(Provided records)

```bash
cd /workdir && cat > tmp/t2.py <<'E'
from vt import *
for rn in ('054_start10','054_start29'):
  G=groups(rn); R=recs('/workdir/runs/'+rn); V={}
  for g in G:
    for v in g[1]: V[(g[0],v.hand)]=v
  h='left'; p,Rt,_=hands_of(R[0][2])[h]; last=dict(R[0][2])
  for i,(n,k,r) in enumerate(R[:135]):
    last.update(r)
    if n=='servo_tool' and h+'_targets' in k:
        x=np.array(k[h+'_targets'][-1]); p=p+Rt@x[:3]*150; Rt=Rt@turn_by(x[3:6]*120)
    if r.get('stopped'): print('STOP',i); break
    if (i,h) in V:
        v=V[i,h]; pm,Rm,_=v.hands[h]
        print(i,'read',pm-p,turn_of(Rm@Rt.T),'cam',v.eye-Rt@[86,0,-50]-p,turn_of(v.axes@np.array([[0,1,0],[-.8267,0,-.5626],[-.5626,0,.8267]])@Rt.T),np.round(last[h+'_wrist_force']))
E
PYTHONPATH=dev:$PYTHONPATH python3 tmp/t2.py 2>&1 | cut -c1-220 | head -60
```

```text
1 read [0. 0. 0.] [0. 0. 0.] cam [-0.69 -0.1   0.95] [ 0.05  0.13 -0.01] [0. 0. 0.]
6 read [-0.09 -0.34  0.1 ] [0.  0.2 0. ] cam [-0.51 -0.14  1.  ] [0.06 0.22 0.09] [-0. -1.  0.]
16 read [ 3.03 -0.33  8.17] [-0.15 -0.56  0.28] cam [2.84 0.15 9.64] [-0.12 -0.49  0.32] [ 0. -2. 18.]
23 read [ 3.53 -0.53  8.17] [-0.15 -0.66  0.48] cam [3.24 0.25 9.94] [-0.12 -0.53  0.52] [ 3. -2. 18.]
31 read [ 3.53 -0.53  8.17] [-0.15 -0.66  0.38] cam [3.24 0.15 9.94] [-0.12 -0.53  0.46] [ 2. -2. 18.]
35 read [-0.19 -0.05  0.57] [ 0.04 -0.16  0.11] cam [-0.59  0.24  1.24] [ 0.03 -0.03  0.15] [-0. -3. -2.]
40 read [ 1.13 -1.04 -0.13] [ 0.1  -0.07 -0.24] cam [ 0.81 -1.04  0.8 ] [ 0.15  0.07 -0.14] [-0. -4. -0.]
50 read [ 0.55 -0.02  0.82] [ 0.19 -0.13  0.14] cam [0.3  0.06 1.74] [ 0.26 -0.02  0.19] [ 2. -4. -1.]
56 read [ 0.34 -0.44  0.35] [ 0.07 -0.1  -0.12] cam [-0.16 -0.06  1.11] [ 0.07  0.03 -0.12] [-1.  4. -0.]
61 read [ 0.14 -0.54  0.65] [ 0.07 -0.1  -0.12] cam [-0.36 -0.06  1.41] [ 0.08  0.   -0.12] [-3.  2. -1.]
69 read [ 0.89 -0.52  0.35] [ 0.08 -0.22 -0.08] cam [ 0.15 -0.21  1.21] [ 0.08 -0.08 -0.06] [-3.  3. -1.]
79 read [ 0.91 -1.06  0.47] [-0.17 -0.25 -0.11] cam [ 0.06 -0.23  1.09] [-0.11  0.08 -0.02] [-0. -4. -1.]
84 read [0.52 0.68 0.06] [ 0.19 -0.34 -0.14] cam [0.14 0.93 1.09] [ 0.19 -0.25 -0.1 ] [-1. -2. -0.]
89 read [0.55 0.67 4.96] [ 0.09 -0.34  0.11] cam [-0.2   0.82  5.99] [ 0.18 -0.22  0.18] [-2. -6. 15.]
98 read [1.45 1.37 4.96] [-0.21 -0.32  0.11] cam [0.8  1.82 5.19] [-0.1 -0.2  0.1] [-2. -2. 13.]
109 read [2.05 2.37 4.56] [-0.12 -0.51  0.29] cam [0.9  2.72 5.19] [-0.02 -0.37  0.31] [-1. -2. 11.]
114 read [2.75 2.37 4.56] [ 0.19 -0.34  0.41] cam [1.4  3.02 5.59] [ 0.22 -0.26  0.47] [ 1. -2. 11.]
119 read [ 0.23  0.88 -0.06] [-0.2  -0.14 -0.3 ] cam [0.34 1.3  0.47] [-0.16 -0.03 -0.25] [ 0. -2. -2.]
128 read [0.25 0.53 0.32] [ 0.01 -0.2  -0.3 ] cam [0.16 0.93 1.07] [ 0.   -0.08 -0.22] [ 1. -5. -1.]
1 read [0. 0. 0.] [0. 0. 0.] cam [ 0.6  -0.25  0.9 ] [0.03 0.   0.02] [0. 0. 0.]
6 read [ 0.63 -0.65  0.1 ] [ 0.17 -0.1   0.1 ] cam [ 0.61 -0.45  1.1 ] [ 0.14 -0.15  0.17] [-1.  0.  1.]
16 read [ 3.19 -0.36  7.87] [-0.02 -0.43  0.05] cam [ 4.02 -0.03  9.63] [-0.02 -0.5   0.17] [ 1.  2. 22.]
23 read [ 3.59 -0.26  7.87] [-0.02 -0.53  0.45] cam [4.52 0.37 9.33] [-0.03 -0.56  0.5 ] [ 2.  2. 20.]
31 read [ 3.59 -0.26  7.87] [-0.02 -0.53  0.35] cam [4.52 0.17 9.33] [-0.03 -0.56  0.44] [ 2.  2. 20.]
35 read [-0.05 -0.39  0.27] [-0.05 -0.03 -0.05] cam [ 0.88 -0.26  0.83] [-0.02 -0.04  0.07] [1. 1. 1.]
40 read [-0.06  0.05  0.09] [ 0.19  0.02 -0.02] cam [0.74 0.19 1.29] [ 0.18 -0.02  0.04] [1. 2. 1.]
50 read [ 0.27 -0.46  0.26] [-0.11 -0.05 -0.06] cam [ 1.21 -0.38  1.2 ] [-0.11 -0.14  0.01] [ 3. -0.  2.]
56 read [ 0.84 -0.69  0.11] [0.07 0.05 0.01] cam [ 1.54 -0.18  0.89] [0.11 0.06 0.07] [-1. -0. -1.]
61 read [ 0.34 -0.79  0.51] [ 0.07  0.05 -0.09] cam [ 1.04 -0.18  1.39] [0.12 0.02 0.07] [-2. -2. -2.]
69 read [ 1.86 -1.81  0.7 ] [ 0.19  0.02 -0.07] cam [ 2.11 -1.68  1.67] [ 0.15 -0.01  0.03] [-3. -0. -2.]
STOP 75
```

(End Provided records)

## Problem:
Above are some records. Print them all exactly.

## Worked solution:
```bash
cd /workdir && cat > tmp/t2.py <<'E'
from vt import *
for rn in ('054_start10','054_start29'):
  G=groups(rn); R=recs('/workdir/runs/'+rn); V={}
  for g in G:
    for v in g[1]: V[(g[0],v.hand)]=v
  h='left'; p,Rt,_=hands_of(R[0][2])[h]; last=dict(R[0][2])
  for i,(n,k,r) in enumerate(R[:135]):
    last.update(r)
    if n=='servo_tool' and h+'_targets' in k:
        x=np.array(k[h+'_targets'][-1]); p=p+Rt@x[:3]*150; Rt=Rt@turn_by(x[3:6]*120)
    if r.get('stopped'): print('STOP',i); break
    if (i,h) in V:
        v=V[i,h]; pm,Rm,_=v.hands[h]
        print(i,'read',pm-p,turn_of(Rm@Rt.T),'cam',v.eye-Rt@[86,0,-50]-p,turn_of(v.axes@np.array([[0,1,0],[-.8267,0,-.5626],[-.5626,0,.8267]])@Rt.T),np.round(last[h+'_wrist_force']))
E
PYTHONPATH=dev:$PYTHONPATH python3 tmp/t2.py 2>&1 | cut -c1-220 | head -60
```

```text
1 read [0. 0. 0.] [0. 0. 0.] cam [-0.69 -0.1   0.95] [ 0.05  0.13 -0.01] [0. 0. 0.]
6 read [-0.09 -0.34  0.1 ] [0.  0.2 0. ] cam [-0.51 -0.14  1.  ] [0.06 0.22 0.09] [-0. -1.  0.]
16 read [ 3.03 -0.33  8.17] [-0.15 -0.56  0.28] cam [2.84 0.15 9.64] [-0.12 -0.49  0.32] [ 0. -2. 18.]
23 read [ 3.53 -0.53  8.17] [-0.15 -0.66  0.48] cam [3.24 0.25 9.94] [-0.12 -0.53  0.52] [ 3. -2. 18.]
31 read [ 3.53 -0.53  8.17] [-0.15 -0.66  0.38] cam [3.24 0.15 9.94] [-0.12 -0.53  0.46] [ 2. -2. 18.]
35 read [-0.19 -0.05  0.57] [ 0.04 -0.16  0.11] cam [-0.59  0.24  1.24] [ 0.03 -0.03  0.15] [-0. -3. -2.]
40 read [ 1.13 -1.04 -0.13] [ 0.1  -0.07 -0.24] cam [ 0.81 -1.04  0.8 ] [ 0.15  0.07 -0.14] [-0. -4. -0.]
50 read [ 0.55 -0.02  0.82] [ 0.19 -0.13  0.14] cam [0.3  0.06 1.74] [ 0.26 -0.02  0.19] [ 2. -4. -1.]
56 read [ 0.34 -0.44  0.35] [ 0.07 -0.1  -0.12] cam [-0.16 -0.06  1.11] [ 0.07  0.03 -0.12] [-1.  4. -0.]
61 read [ 0.14 -0.54  0.65] [ 0.07 -0.1  -0.12] cam [-0.36 -0.06  1.41] [ 0.08  0.   -0.12] [-3.  2. -1.]
69 read [ 0.89 -0.52  0.35] [ 0.08 -0.22 -0.08] cam [ 0.15 -0.21  1.21] [ 0.08 -0.08 -0.06] [-3.  3. -1.]
79 read [ 0.91 -1.06  0.47] [-0.17 -0.25 -0.11] cam [ 0.06 -0.23  1.09] [-0.11  0.08 -0.02] [-0. -4. -1.]
84 read [0.52 0.68 0.06] [ 0.19 -0.34 -0.14] cam [0.14 0.93 1.09] [ 0.19 -0.25 -0.1 ] [-1. -2. -0.]
89 read [0.55 0.67 4.96] [ 0.09 -0.34  0.11] cam [-0.2   0.82  5.99] [ 0.18 -0.22  0.18] [-2. -6. 15.]
98 read [1.45 1.37 4.96] [-0.21 -0.32  0.11] cam [0.8  1.82 5.19] [-0.1 -0.2  0.1] [-2. -2. 13.]
109 read [2.05 2.37 4.56] [-0.12 -0.51  0.29] cam [0.9  2.72 5.19] [-0.02 -0.37  0.31] [-1. -2. 11.]
114 read [2.75 2.37 4.56] [ 0.19 -0.34  0.41] cam [1.4  3.02 5.59] [ 0.22 -0.26  0.47] [ 1. -2. 11.]
119 read [ 0.23  0.88 -0.06] [-0.2  -0.14 -0.3 ] cam [0.34 1.3  0.47] [-0.16 -0.03 -0.25] [ 0. -2. -2.]
128 read [0.25 0.53 0.32] [ 0.01 -0.2  -0.3 ] cam [0.16 0.93 1.07] [ 0.   -0.08 -0.22] [ 1. -5. -1.]
1 read [0. 0. 0.] [0. 0. 0.] cam [ 0.6  -0.25  0.9 ] [0.03 0.   0.02] [0. 0. 0.]
6 read [ 0.63 -0.65  0.1 ] [ 0.17 -0.1   0.1 ] cam [ 0.61 -0.45  1.1 ] [ 0.14 -0.15  0.17] [-1.  0.  1.]
16 read [ 3.19 -0.36  7.87] [-0.02 -0.43  0.05] cam [ 4.02 -0.03  9.63] [-0.02 -0.5   0.17] [ 1.  2. 22.]
23 read [ 3.59 -0.26  7.87] [-0.02 -0.53  0.45] cam [4.52 0.37 9.33] [-0.03 -0.56  0.5 ] [ 2.  2. 20.]
31 read [ 3.59 -0.26  7.87] [-0.02 -0.53  0.35] cam [4.52 0.17 9.33] [-0.03 -0.56  0.44] [ 2.  2. 20.]
35 read [-0.05 -0.39  0.27] [-0.05 -0.03 -0.05] cam [ 0.88 -0.26  0.83] [-0.02 -0.04  0.07] [1. 1. 1.]
40 read [-0.06  0.05  0.09] [ 0.19  0.02 -0.02] cam [0.74 0.19 1.29] [ 0.18 -0.02  0.04] [1. 2. 1.]
50 read [ 0.27 -0.46  0.26] [-0.11 -0.05 -0.06] cam [ 1.21 -0.38  1.2 ] [-0.11 -0.14  0.01] [ 3. -0.  2.]
56 read [ 0.84 -0.69  0.11] [0.07 0.05 0.01] cam [ 1.54 -0.18  0.89] [0.11 0.06 0.07] [-1. -0. -1.]
61 read [ 0.34 -0.79  0.51] [ 0.07  0.05 -0.09] cam [ 1.04 -0.18  1.39] [0.12 0.02 0.07] [-2. -2. -2.]
69 read [ 1.86 -1.81  0.7 ] [ 0.19  0.02 -0.07] cam [ 2.11 -1.68  1.67] [ 0.15 -0.01  0.03] [-3. -0. -2.]
STOP 75
```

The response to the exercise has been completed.